Louisiana Highway 87 (LA 87) is a state highway located in southern Louisiana. It runs 42.04 mi in a northwest to southeast direction from LA 86 in New Iberia to the junction of two local roads north of Centerville.

The route parallels Bayou Teche downstream from New Iberia through Iberia Parish and into neighboring St. Mary Parish. It is the east bank counterpart to the busier LA 182 (the former path of U.S. Highway 90), along which most of the area's populated communities are located. A succession of bridges connect LA 87 with these communities, which include Jeanerette, Charenton, Baldwin, and Franklin. Points of interest along LA 87 include the Bayside antebellum plantation house opposite the Hubertville section of Jeanerette, as well as several sites associated with the Chitimacha Indian tribe at Charenton.

LA 87 was designated in the 1955 Louisiana Highway renumbering, joining together four shorter former routes created between 1926 and 1930. Two years later, a spur was designated when the original swing bridge was constructed on Lewis Street in New Iberia. It has since been replaced by a vertical lift bridge known as the Elias "Bo" Ackal Memorial Bridge, which was constructed in 2007 at the same location.

==Route description==
===New Iberia to Jeanerette===
From the northwest, LA 87 begins at a junction with LA 86 (Duperier Avenue) in the city of New Iberia. It heads southeast as an undivided two-lane highway through a residential neighborhood, initially traveling along Oak Street. After a few blocks, however, the route makes a zigzag over to Parkview Drive via Ashton Street. Exactly 1 mi along the route is an intersection with North Lewis Avenue, a commercial thoroughfare that is designated as LA 87 Spur and crosses a vertical lift bridge over Bayou Teche.

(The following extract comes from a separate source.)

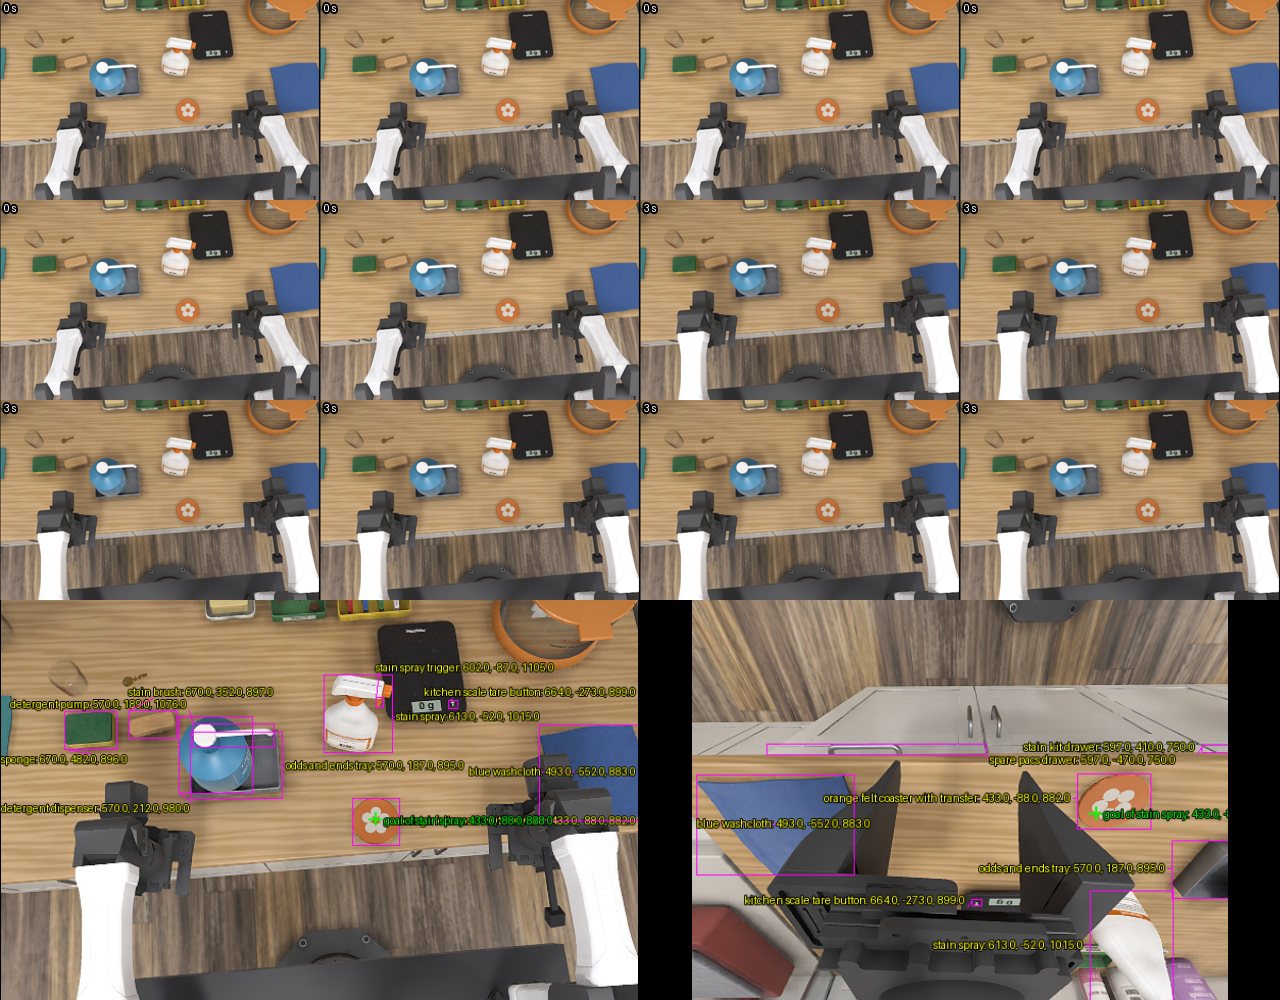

After exiting the city limits, LA 87 continues to parallel the east bank of the bayou through unincorporated Iberia Parish for approximately 10 mi. During this stretch, the surroundings gradually transition from a mixture of farmland and newer suburban development to being generally rural. A succession of bridges connect LA 87 with the busier west bank of Bayou Teche. The first two are located at junctions with LA 3195 and LA 320 near Olivier. These are followed by locally maintained bridges near Lifenite and Loisel. Continuing southeast, two state highway bridges connect LA 87 with the city of Jeanerette on the opposite bank. These are located at LA 3182 and LA 671. Just before reaching the junction with LA 3182, the highway passes under a canopy of moss-laden live oak trees in front of the historic Bayside plantation home.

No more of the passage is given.